Hint, hint

I hope that by adding a link (below) to his burgeoning blog, Superman will be inspired to keep up the great writing.

Grabbing life by the horns

The terms "grab life by the horns" and "jump right in" always conjure images of risk and reward in my mind -- positive images.

I'm not a thrill seeker in the bungee-jumping sense. But I believe in taking not-so-calculated risks in the way I live my life. Without them, afterall, I'd be seriously lacking in some grand rewards, none the least of which is my ab-fab husband.

Admittedly, I have little to no understanding or empathy for people who don't share my thinking in this area. The words "playing it safe" send unwelcome shivers down my spine. Why? What's the point? Especially when one's current circumstances leave so much to be desired. If you're unhappy at Point A and a happier Point B is attainable, why the heck aren't you moving in that direction?

I should have more patience for people who aren't like me; Lord knows all the long-suffering folks who have to put up with my own weird quirks. But it's just so difficult to grasp, this refusal to take chances and change one's situation. Sure, after talking to individuals like this, I find out they have taken risks in their lives -- who hasn't? But their years on this planet are better characterized by often unhealthy decisions that seemed safer at the time.

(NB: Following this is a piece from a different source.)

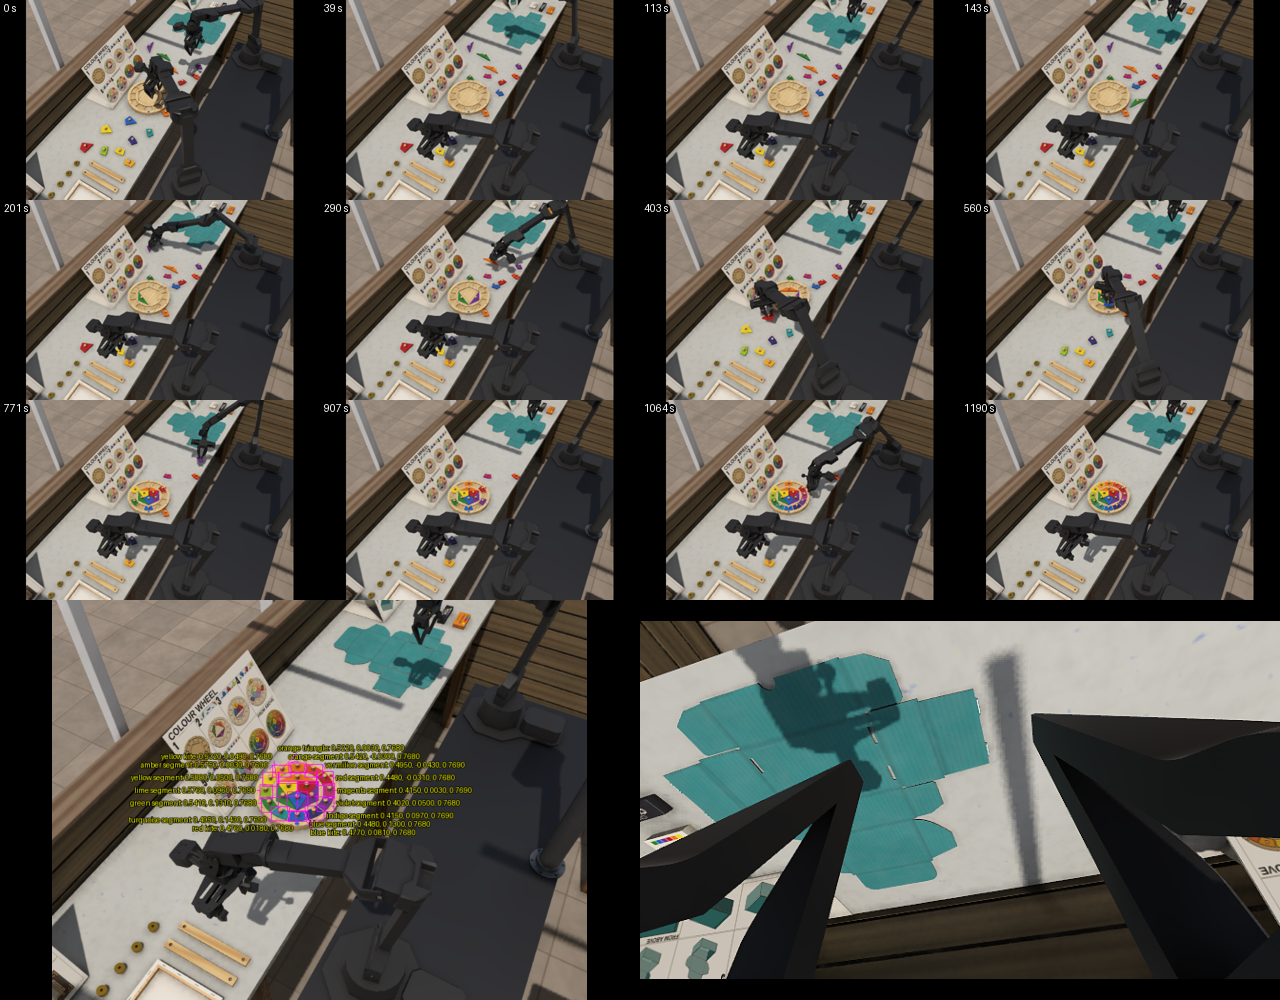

I think it must be closely related to the Martyrdom Syndrome: As you watch a good opportunity approach, it does so slowly, like a float in a parade. You have all the time you need to think up reasons for not jumping onboard. By the time it's right in front of you, your only choice (or so you think) is to wave and breathe a sigh of relief when it's passed. "Well, too late now."

That's no way to live.

Who am I to say what's the right way to live? No one, really. I only say it from experience, limited as it is. I've really screwed up a few times when I took a leap before looking. On the other hand, I can "safely" say some of the greatest parts of my life wouldn't be there if I didn't pursue the unknown wholeheartedly like a belly-flop off a cliff.

So jump on in -- the water is fine. But why take my word for it?

Year of the Underdog

What an intriguing year it's been thus far...






Last day

Last Thursday was my last day at a couple of things: Babysitting The Little Smiler and working out at Gold's Gym (at least for the next few months). I said goodbye to TLS without any tears...most likely because I'd gotten them all out in bed the night before. I miss my little daytime companion; three and a half months was a good run and I can only pray his next caretaker loves on him even better than I did!

As with most things in life, the timing on both of these changes was divinely providential. No sooner had the first day after the holiday weekend dawned than pregnancy began to soundly kick my butt. The details aren't important, but I suddenly find myself the kind of immobile that prevents me from being either a great babysitter or a great gym rat. So here I stand--or sit, rather--on the home stretch and feeling fairly worthless. But I know the time that remains will fly, and that's just fine by me.

In the meantime, a little something to commemorate the things that helped occupy my spring and early summer.

Things I will miss about The Little Smiler:
• That face--how could anyone not miss that face?
• The way his mouth would contort into a "Wallace and Gromet"-style smile when he was overly excited.
• That he could just sit on my lap for an hour as long as sound effects were involved.
• His crazy cowlicks.
• Hearing him attempt to use our door knocker every morning.
• The unpredictable and instantaneous switch from minor meltdown to burst of laughter.
• Touching foreheads and giggling.
• Spontaneous, unsolicited cuddles.
Godspeed, little man!

Things I won't miss about Gold's for the next few months:
• Seeing just how much stomach my favorite showoff can display without giving away the farm.
• The old guy who sits at a reclining bike watching sports without moving a pedal the entire time I'm there.
• Being a captive audience to whatever VH1 crap "reality" show is playing on the single TV set in the lady's weight room.
• Spotting my husband lifting some obscene amount of weight--ouch!
• Not being able to break much of a sweat or burn too many calories because I'm pregnant--just seems unnatural at a gym.

If you like sports and breastfeeding...

...you'll appreciate this blog. Finally Superman has flown into the blogosphere!